I was looking through Martha Stewart's new book of Cupcakes and marveled at all the different varieties of cupcakes she and her talented staff have come up with... though some of them were reminiscent of other cupcakes I've seen before. You know what they say.. imitation is a form of flattery.
But it wasn't long till I came across recipes such as Blackberry-Cornmeal, Streusel, Zucchini-Spice, and Sweet Potato Cupcakes. I don't know about you, but these sound like muffins to me.
Which led me to the question... What's the difference between cupcakes and muffins?

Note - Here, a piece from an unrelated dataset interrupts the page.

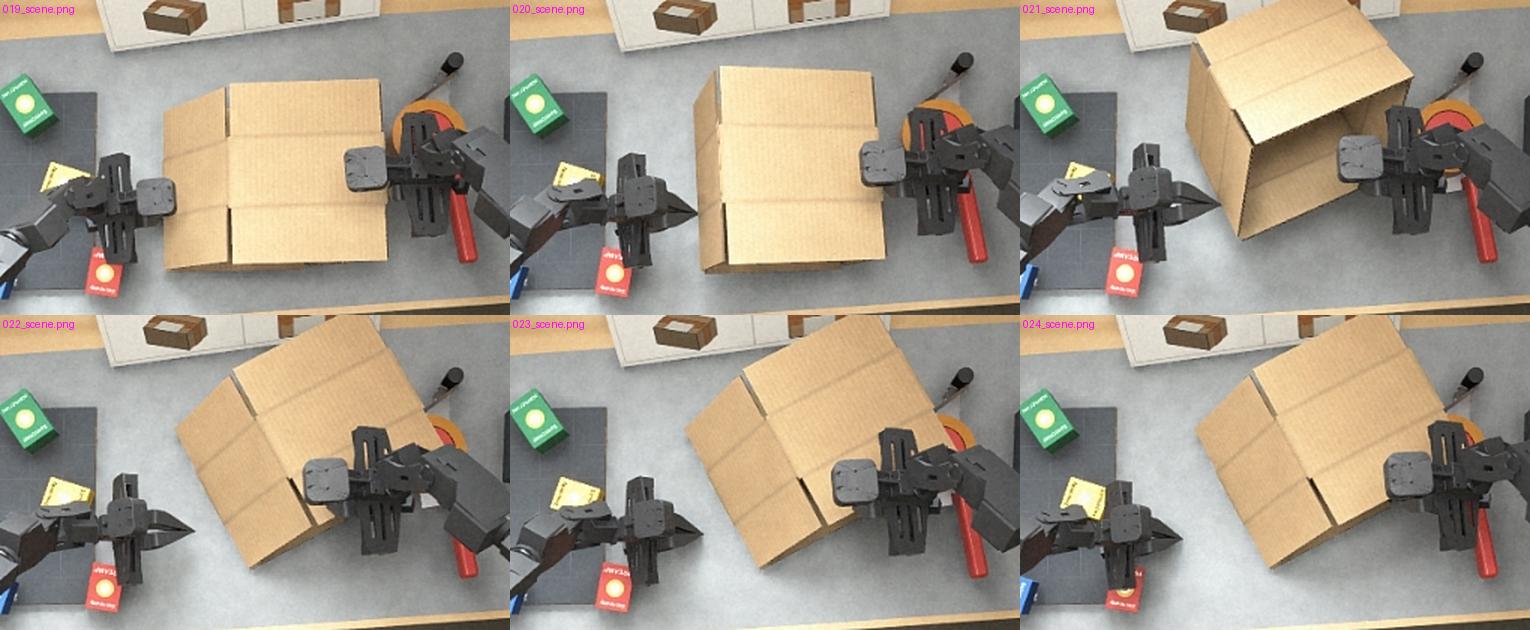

As it turns out...virtually nothing. I read somewhere online that the difference was that cupcakes have icing/frosting and muffins don't. While true instinctively... that's not all of it since there are plenty of muffins out there with icing or glaze on them.
Traditional muffins are made via the Muffin Method, which is essentially separating the dry ingredients with the wet and incorporating them together with as little mixing as possible. The make up of a muffin are dryer and less rich than that of a cake.
Muffins that are higher in fat are mixed using the Creaming Method, which refers to the mixing of the fat and sugar. This is the same method used when making cakes.
So... with enough fat and sugar.. you can call almost anything a cupcake.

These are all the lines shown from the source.